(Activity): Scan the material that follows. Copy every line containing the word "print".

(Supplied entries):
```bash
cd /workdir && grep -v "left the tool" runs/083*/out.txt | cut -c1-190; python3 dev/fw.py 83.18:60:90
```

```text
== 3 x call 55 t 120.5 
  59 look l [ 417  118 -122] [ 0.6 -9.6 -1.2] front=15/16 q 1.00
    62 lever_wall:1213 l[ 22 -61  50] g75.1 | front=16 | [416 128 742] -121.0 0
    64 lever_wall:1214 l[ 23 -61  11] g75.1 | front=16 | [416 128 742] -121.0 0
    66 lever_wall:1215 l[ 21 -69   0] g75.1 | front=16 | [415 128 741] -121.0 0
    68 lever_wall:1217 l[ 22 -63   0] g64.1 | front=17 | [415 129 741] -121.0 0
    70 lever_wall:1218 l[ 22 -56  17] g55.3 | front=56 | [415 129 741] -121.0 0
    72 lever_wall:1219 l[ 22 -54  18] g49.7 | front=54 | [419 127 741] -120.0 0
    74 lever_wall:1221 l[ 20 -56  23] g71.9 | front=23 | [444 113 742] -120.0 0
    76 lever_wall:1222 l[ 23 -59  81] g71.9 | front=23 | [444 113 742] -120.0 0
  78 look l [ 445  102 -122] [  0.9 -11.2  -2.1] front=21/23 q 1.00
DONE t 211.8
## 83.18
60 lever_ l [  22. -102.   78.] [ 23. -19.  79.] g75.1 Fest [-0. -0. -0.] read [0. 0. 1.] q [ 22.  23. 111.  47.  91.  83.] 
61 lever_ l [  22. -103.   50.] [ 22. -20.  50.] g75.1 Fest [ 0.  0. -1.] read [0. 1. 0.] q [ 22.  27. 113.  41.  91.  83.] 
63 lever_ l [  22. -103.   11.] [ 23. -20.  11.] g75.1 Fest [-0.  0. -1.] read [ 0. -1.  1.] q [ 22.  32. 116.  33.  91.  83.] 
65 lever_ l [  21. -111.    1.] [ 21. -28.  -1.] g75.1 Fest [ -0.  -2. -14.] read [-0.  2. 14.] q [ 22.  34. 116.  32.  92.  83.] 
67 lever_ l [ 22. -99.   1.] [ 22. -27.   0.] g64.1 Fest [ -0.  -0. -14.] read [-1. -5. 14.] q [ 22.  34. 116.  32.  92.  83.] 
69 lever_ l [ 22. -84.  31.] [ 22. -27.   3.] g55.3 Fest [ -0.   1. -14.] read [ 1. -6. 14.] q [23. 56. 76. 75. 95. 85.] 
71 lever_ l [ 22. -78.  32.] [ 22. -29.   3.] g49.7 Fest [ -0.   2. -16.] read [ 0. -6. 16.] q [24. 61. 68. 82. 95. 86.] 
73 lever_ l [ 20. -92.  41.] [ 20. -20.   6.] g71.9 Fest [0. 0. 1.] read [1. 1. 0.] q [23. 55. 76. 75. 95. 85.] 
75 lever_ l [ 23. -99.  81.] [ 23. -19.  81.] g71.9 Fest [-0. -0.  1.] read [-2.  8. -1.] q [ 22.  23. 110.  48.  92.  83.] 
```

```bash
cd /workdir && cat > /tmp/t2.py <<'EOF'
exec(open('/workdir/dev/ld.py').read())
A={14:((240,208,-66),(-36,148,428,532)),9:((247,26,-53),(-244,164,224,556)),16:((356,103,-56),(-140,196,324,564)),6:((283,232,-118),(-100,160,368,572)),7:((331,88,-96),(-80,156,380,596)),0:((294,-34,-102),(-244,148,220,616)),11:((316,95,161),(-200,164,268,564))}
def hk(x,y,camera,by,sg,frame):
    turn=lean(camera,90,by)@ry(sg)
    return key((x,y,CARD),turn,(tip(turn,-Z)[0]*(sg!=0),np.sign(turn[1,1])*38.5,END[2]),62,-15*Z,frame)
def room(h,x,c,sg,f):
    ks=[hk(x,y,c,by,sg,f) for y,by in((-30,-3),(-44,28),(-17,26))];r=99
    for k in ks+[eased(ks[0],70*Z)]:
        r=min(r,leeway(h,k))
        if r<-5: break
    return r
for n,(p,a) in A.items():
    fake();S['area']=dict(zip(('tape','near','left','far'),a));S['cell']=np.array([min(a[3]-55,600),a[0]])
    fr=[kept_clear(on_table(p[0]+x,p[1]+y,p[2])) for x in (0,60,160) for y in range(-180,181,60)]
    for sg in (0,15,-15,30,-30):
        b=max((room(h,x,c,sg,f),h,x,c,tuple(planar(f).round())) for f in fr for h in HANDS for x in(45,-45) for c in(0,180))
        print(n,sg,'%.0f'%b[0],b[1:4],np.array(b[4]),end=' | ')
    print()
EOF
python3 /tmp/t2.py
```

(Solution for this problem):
        print(n,sg,'%.0f'%b[0],b[1:4],np.array(b[4]),end=' | ')
    print()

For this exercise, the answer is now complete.